Once that day arrived, the Doctor there came in and told me that my baby wasn't growing at the rate he had been before, that he was only 3 lbs inside of my womb. Now that right there, scared me... Not to mention, they took my blood pressure there, and it was at 151/93... So they called my Doctor and ordered me to the Hospital's Labor and Delivery immediately...
There I spent a few days, I was diagnosed with preeclampsia.. The doctor told me if my blood pressure kept going up, I was at high risk in having a stroke or seizure. The highest it had been was 169/101.. And that's when the Doctor gave me the choice of either being induced or having a c-section. I asked her, was there a reason I had preeclampsia..she told me that they really don't know why it happens, but it does and they are always trying to find ways to calm it.
On April 21st, 2012... I was at 32.3 weeks gestational.. I had a bad feeling, I was extremely dizzy and had black spots in my vision, also I kept throwing up and getting massive nose bleeds.

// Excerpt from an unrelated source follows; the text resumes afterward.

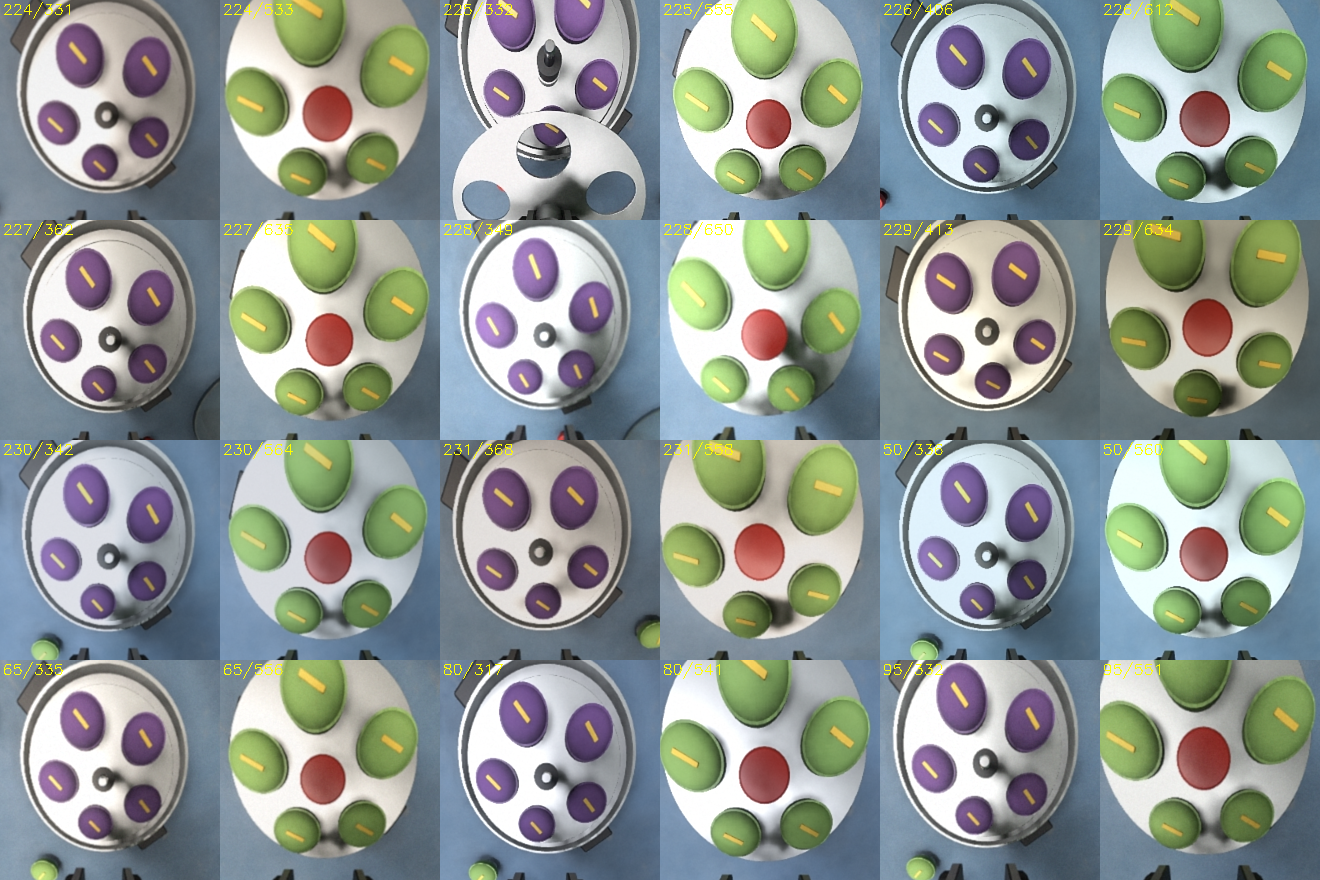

I called the nurse in, I told her and she went to go get the Doctor on the phone. That's when I called my mother, I told her what she thinks would be best and she suggested I go through with a c-section because she was in fear that if I got induced and I became stressed, my blood pressure would spin out of control. So I agreed and told the nurse about my decision... a few minutes later a lot of people started rushing into the room I was in, pretty frightening to be honest.. The nurse who had been caring for me that day came to the side of my bed and told me "How does in 15 minutes sound?"... I was in awe, but I responded with "sounds great." Even though I was scared..
They took me into the cold bright white room, put me on the table, told me to sit up and gave me the epidural, as they finished that up, they laid me back down onto the table, beginning the process of the c-section. The put the sheet up and I just kept thinking, where is Henry? That's when he walked in, I cried once I saw him. And even though it felt like forever, we heard them say "He's out" but heard nothing, then a few seconds later, I heard my baby cry for the first time even though I was dazed. They brought him up to us for a quick few seconds, I saw him, with his eyes wide open wrapped in a blanket (it was a blur) but after that they rushed him to the NICU. I wanted to see him more and hold him so badly.. but I knew I would have to wait. I was jealous as I was recovering, everyone got to go see him with my fiance inside of the NICU before me. I was anxious. But later that night, I was wheel-chaired over to the NICU and got to see him. I was happy, and felt so blessed. He only spent 3 weeks at the NICU, had no complications whatsoever; He just needed to get his sucking better, which he did and had to gain weight.
My little Aiden came home with us on Mothers Day of 2012. He is now 2 months 3 weeks old and 9lbs. A very healthy and active little bundle of joy. I am so proud and happy to have him. My little miracle.